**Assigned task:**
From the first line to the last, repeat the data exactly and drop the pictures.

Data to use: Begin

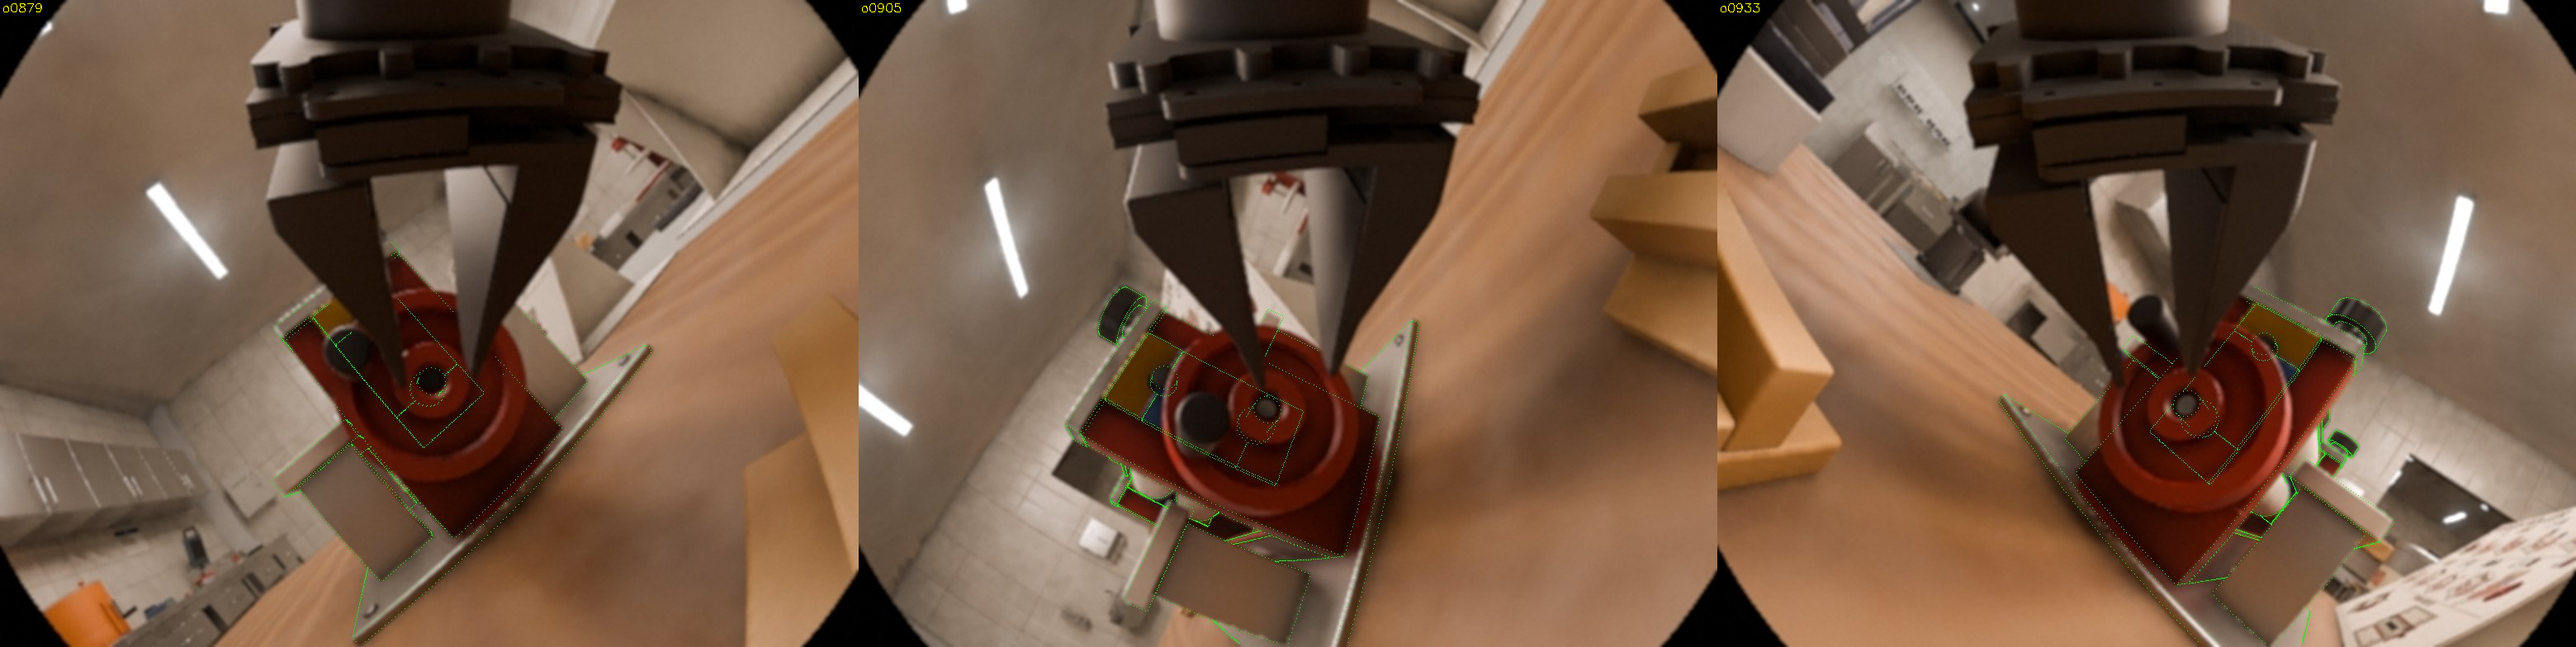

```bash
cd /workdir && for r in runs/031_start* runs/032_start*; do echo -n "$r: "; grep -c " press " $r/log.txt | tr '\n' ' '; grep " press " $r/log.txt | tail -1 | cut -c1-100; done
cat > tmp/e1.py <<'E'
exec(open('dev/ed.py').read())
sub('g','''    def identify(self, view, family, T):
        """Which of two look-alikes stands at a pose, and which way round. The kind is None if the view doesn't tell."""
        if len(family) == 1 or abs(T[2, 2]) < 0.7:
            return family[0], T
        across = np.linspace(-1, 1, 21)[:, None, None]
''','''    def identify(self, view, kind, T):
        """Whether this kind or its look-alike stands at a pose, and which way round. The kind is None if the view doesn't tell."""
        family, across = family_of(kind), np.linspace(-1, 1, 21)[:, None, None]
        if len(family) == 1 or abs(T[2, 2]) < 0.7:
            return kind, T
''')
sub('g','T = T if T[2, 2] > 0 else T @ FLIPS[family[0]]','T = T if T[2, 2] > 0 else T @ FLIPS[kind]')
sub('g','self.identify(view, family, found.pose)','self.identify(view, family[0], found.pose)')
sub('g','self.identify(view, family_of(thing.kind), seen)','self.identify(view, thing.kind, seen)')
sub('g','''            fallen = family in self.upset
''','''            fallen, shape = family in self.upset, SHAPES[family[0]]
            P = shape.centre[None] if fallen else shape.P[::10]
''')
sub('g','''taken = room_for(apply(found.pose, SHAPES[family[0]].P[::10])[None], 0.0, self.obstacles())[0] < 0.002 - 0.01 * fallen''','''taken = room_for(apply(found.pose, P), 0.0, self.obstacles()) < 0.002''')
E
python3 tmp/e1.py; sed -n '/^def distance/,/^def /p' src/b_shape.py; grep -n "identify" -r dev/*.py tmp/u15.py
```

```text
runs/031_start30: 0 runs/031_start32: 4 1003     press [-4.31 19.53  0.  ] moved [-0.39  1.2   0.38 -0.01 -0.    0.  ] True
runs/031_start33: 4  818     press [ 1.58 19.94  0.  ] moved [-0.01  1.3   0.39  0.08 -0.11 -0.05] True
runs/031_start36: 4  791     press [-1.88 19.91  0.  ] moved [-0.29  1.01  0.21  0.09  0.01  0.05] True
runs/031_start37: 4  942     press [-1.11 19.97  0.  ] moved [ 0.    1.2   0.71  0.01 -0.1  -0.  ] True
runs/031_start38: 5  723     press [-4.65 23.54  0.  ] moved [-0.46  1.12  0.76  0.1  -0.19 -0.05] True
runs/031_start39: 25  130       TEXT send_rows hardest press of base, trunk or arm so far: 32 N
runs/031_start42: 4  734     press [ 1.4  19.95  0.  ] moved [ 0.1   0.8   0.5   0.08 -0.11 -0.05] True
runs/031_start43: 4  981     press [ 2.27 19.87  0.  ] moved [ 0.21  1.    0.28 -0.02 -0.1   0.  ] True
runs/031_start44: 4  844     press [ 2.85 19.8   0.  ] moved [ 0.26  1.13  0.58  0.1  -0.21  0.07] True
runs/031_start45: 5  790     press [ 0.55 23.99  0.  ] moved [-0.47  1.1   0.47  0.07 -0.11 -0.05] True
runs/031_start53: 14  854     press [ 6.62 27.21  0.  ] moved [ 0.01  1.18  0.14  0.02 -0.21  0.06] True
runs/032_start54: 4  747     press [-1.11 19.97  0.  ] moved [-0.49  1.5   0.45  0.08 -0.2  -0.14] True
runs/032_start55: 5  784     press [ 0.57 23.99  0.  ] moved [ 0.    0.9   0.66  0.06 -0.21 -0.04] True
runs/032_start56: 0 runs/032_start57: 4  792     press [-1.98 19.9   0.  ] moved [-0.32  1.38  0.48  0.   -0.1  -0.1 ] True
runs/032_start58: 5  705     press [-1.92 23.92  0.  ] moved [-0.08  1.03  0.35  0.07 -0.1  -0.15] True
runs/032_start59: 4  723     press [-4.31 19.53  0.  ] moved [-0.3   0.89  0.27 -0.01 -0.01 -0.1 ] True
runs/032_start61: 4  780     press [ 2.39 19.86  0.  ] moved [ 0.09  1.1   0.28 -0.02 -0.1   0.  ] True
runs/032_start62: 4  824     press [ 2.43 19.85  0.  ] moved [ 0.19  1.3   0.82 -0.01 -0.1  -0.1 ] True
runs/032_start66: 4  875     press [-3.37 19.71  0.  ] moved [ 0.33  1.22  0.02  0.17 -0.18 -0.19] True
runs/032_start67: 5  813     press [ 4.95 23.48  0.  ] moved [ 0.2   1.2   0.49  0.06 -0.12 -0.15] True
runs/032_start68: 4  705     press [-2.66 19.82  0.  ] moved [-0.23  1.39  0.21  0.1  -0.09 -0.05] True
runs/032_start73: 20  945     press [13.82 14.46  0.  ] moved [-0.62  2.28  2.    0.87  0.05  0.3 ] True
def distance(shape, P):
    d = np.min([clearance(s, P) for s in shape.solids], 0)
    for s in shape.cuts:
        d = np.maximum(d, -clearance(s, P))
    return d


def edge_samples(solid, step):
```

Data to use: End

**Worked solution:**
```bash
cd /workdir && for r in runs/031_start* runs/032_start*; do echo -n "$r: "; grep -c " press " $r/log.txt | tr '\n' ' '; grep " press " $r/log.txt | tail -1 | cut -c1-100; done
cat > tmp/e1.py <<'E'
exec(open('dev/ed.py').read())
sub('g','''    def identify(self, view, family, T):
        """Which of two look-alikes stands at a pose, and which way round. The kind is None if the view doesn't tell."""
        if len(family) == 1 or abs(T[2, 2]) < 0.7:
            return family[0], T
        across = np.linspace(-1, 1, 21)[:, None, None]
''','''    def identify(self, view, kind, T):
        """Whether this kind or its look-alike stands at a pose, and which way round. The kind is None if the view doesn't tell."""
        family, across = family_of(kind), np.linspace(-1, 1, 21)[:, None, None]
        if len(family) == 1 or abs(T[2, 2]) < 0.7:
            return kind, T
''')
sub('g','T = T if T[2, 2] > 0 else T @ FLIPS[family[0]]','T = T if T[2, 2] > 0 else T @ FLIPS[kind]')
sub('g','self.identify(view, family, found.pose)','self.identify(view, family[0], found.pose)')
sub('g','self.identify(view, family_of(thing.kind), seen)','self.identify(view, thing.kind, seen)')
sub('g','''            fallen = family in self.upset
''','''            fallen, shape = family in self.upset, SHAPES[family[0]]
            P = shape.centre[None] if fallen else shape.P[::10]
''')
sub('g','''taken = room_for(apply(found.pose, SHAPES[family[0]].P[::10])[None], 0.0, self.obstacles())[0] < 0.002 - 0.01 * fallen''','''taken = room_for(apply(found.pose, P), 0.0, self.obstacles()) < 0.002''')
E
python3 tmp/e1.py; sed -n '/^def distance/,/^def /p' src/b_shape.py; grep -n "identify" -r dev/*.py tmp/u15.py
```

```text
runs/031_start30: 0 runs/031_start32: 4 1003     press [-4.31 19.53  0.  ] moved [-0.39  1.2   0.38 -0.01 -0.    0.  ] True
runs/031_start33: 4  818     press [ 1.58 19.94  0.  ] moved [-0.01  1.3   0.39  0.08 -0.11 -0.05] True
runs/031_start36: 4  791     press [-1.88 19.91  0.  ] moved [-0.29  1.01  0.21  0.09  0.01  0.05] True
runs/031_start37: 4  942     press [-1.11 19.97  0.  ] moved [ 0.    1.2   0.71  0.01 -0.1  -0.  ] True
runs/031_start38: 5  723     press [-4.65 23.54  0.  ] moved [-0.46  1.12  0.76  0.1  -0.19 -0.05] True
runs/031_start39: 25  130       TEXT send_rows hardest press of base, trunk or arm so far: 32 N
runs/031_start42: 4  734     press [ 1.4  19.95  0.  ] moved [ 0.1   0.8   0.5   0.08 -0.11 -0.05] True
runs/031_start43: 4  981     press [ 2.27 19.87  0.  ] moved [ 0.21  1.    0.28 -0.02 -0.1   0.  ] True
runs/031_start44: 4  844     press [ 2.85 19.8   0.  ] moved [ 0.26  1.13  0.58  0.1  -0.21  0.07] True
runs/031_start45: 5  790     press [ 0.55 23.99  0.  ] moved [-0.47  1.1   0.47  0.07 -0.11 -0.05] True
runs/031_start53: 14  854     press [ 6.62 27.21  0.  ] moved [ 0.01  1.18  0.14  0.02 -0.21  0.06] True
runs/032_start54: 4  747     press [-1.11 19.97  0.  ] moved [-0.49  1.5   0.45  0.08 -0.2  -0.14] True
runs/032_start55: 5  784     press [ 0.57 23.99  0.  ] moved [ 0.    0.9   0.66  0.06 -0.21 -0.04] True
runs/032_start56: 0 runs/032_start57: 4  792     press [-1.98 19.9   0.  ] moved [-0.32  1.38  0.48  0.   -0.1  -0.1 ] True
runs/032_start58: 5  705     press [-1.92 23.92  0.  ] moved [-0.08  1.03  0.35  0.07 -0.1  -0.15] True
runs/032_start59: 4  723     press [-4.31 19.53  0.  ] moved [-0.3   0.89  0.27 -0.01 -0.01 -0.1 ] True
runs/032_start61: 4  780     press [ 2.39 19.86  0.  ] moved [ 0.09  1.1   0.28 -0.02 -0.1   0.  ] True
runs/032_start62: 4  824     press [ 2.43 19.85  0.  ] moved [ 0.19  1.3   0.82 -0.01 -0.1  -0.1 ] True
runs/032_start66: 4  875     press [-3.37 19.71  0.  ] moved [ 0.33  1.22  0.02  0.17 -0.18 -0.19] True
runs/032_start67: 5  813     press [ 4.95 23.48  0.  ] moved [ 0.2   1.2   0.49  0.06 -0.12 -0.15] True
runs/032_start68: 4  705     press [-2.66 19.82  0.  ] moved [-0.23  1.39  0.21  0.1  -0.09 -0.05] True
runs/032_start73: 20  945     press [13.82 14.46  0.  ] moved [-0.62  2.28  2.    0.87  0.05  0.3 ] True
def distance(shape, P):
    d = np.min([clearance(s, P) for s in shape.solids], 0)
    for s in shape.cuts:
        d = np.maximum(d, -clearance(s, P))
    return d


def edge_samples(solid, step):
```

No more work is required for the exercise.